My son can operate the remote control.  It has 63 separate buttons.

He is four years old.

I'd like you to think about that for a moment.  Since he can operate the remote, I can assume that he's grasped a wide accumulation of knowledge, ranging from the fairly simple to the very abstract:

  1. He understands cause and effect, and expects the universe to be a consistent and logical place, since certain buttons always bring about certain outcomes.
  2. He knows his numbers, since 298 is Noggin.
  3. He knows his letters, and is on the way to reading independently, since he found "Indian in the Cupboard" in the DVR queue one day, working all on his own.
  4. He reasons, since his rationale for finding "Indian in the Cupboard" was that he knew what letter it started with ("I-I-Indian"), and there was only one show there that started with I.
  5. He recognizes that a single device performs multiple functions, since he knows the difference between live TV and recorded TV
  6. He is capable of memorizing multiple complex sequences related to similar contexts, since he can make a single remote operate both the TV and the DVR.
  7. He understands that the universe is subject to invisible forces that we can harness with physical objects, since there's no concrete link between the remote and the TV.
  8. He's at least aware of the second law of thermodynamics, since he asks for new batteries when the remote doesn't work, rather than assuming it's the remote that's broken.
  9. He is capable of making conscious entertainment choices, since he decides whether he's in the mood for "GI Joe" or "Phineas and Ferb"

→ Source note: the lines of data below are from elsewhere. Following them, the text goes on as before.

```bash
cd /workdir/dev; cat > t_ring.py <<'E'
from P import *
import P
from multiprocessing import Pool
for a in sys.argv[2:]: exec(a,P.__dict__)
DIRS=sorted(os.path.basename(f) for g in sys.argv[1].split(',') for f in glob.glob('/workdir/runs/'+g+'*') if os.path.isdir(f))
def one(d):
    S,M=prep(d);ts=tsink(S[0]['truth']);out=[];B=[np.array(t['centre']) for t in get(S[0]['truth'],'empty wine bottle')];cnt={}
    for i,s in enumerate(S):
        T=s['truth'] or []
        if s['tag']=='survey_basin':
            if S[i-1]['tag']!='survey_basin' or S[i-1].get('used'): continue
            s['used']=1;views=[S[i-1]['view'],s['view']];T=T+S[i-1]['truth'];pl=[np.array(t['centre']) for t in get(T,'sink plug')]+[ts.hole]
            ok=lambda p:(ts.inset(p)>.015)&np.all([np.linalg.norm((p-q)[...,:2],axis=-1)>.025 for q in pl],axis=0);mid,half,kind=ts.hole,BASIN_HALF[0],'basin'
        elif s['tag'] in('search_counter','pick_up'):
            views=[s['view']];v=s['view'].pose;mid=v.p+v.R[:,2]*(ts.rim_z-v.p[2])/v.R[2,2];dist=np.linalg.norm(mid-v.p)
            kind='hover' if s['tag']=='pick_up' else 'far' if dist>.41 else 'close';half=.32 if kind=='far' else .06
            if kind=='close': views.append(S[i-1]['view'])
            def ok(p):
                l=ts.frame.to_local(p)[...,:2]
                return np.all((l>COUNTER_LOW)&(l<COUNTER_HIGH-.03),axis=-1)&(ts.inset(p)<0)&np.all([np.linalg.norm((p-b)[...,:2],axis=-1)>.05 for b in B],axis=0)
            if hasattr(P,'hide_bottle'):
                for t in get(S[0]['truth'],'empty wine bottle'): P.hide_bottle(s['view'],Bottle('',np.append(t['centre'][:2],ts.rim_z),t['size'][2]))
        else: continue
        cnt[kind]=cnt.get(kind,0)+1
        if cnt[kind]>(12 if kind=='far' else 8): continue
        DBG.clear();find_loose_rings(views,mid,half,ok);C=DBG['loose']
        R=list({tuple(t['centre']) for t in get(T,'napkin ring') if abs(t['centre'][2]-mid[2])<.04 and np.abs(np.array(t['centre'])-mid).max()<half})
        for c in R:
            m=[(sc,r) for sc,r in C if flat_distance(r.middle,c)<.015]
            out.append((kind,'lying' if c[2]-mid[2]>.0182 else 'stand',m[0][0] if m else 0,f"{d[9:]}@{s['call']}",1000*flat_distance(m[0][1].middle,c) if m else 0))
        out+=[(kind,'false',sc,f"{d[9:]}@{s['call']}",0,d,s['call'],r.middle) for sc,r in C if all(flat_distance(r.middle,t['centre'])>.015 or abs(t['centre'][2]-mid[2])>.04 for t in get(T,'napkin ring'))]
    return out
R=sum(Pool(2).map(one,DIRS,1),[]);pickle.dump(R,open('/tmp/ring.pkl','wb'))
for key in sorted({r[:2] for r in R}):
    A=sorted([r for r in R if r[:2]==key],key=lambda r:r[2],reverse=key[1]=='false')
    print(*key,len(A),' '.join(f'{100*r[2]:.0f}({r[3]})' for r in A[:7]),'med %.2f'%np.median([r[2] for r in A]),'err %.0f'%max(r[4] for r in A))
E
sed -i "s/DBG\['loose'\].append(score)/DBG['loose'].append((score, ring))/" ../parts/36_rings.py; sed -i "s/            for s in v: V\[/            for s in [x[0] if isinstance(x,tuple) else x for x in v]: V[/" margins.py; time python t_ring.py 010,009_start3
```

Think about that list for a moment.

Now think about how analogous it is to many of the skills that are routinely demanded of K-12 students:  can you do this list of steps to find x, which poem do you like more and why, what's the next number in this sequence, why did World War II happen, who signed the Declaration of Independence...

I'm not saying my son could elucidate the things he understands; I'm merely observing that, on some level, he has a rudimentary understanding of complex processes and a fairly wide swath of scientific concepts.

And my son is not some sort of savant; he may be one day, but right now, I'd say he's a fairly average, reasonably inquisitive child.  And this fairly average human (like many, many others) has learned to work a device that routinely frustrates my wife.

That's the "what."  We now have to consider the "how" and the "why."

The "how" is easy, as anyone with children knows.  

He learned by doing four things:

  1. watching other people do it.
  2. asking questions.
  3. giving it a shot
  4. asking more questions when something didn't work

It turns out, whether you're a four-year old trying to watch "Phineas and Ferb" or an intern trying to repair intracranial blood vessels, those are the steps--THE ONLY FOUR STEPS--to learning anything at all.

Notice that the gap between steps three and four assumes that something went wrong.  Failure, it turns out, is perhaps the most critical and memorable part of the learning process.  This is why I refuse to obsess over my children's grades:  

...a kid who never fails at anything, by definition, hasn't learned very much.  They've just figured out how to do school.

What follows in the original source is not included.